Agriculture Victoria recently tested a new portable handheld infrared meter (HIKARi 16) that non-destructively measures sugar levels in fresh cherries. Comparisons were made with a refractometer that requires destruction of the fruit to obtain a juice sample. Laboratory results showed that the infrared HIKARi 16 was reasonably accurate and has the potential to replace a refractometer.

Sugar levels in cherries are traditionally measured as soluble solids concentration (SSC) using a refractometer and expressed as °Brix (where 1 °Brix = 1 g sucrose per 100 g juice). Modern refractometers are digital, but they still require a juice sample to measure the SSC. The infrared HIKARi 16 was designed to provide several practical advantages over the refractometer.

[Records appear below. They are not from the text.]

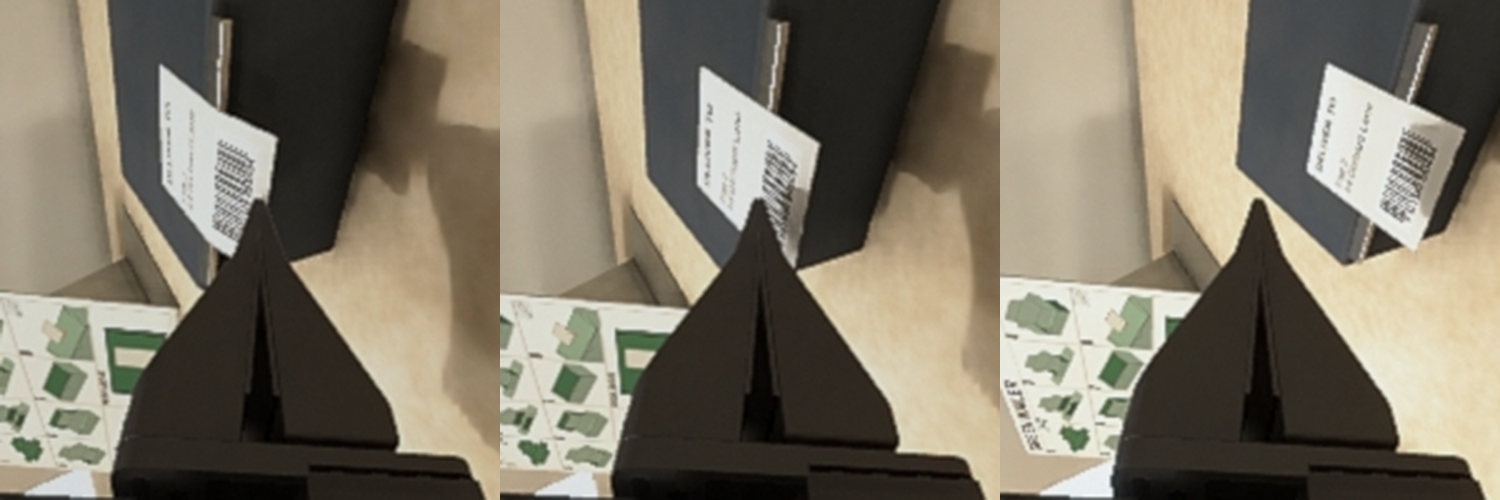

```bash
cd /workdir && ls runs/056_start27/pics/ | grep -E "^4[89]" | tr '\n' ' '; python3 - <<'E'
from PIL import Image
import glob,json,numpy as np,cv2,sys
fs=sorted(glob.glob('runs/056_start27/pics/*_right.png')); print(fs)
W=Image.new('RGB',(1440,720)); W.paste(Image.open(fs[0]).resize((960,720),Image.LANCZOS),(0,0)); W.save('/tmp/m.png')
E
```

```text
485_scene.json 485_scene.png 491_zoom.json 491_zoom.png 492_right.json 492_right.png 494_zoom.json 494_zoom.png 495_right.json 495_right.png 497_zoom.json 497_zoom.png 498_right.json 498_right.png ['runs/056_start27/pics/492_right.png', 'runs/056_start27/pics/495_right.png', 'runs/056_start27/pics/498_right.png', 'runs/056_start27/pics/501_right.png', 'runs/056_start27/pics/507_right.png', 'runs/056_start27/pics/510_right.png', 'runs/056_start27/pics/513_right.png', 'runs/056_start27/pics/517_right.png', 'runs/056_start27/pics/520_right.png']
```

Measurements are rapid, fruit remains intact, avoiding messy juice sampling, and the activation button is easy to access when taking measurement of cherries attached to the tree and in the packhouse. The HIKARi 16 works best when the fruit and instrument are both at ambient temperatures, the surface of the fruit is dry, clean, and free from blemishes or bruises.

To test the infrared HIKARi 16, six batches of fresh cherries were sourced from a local retail supermarket and directly from growers in Victoria. Three SSC measurements were taken on opposite cheeks on 20 to 25 cherries per batch, firstly with the non-destructive infrared meter (image below) and then on juice samples with a refractometer and the average SSC calculated.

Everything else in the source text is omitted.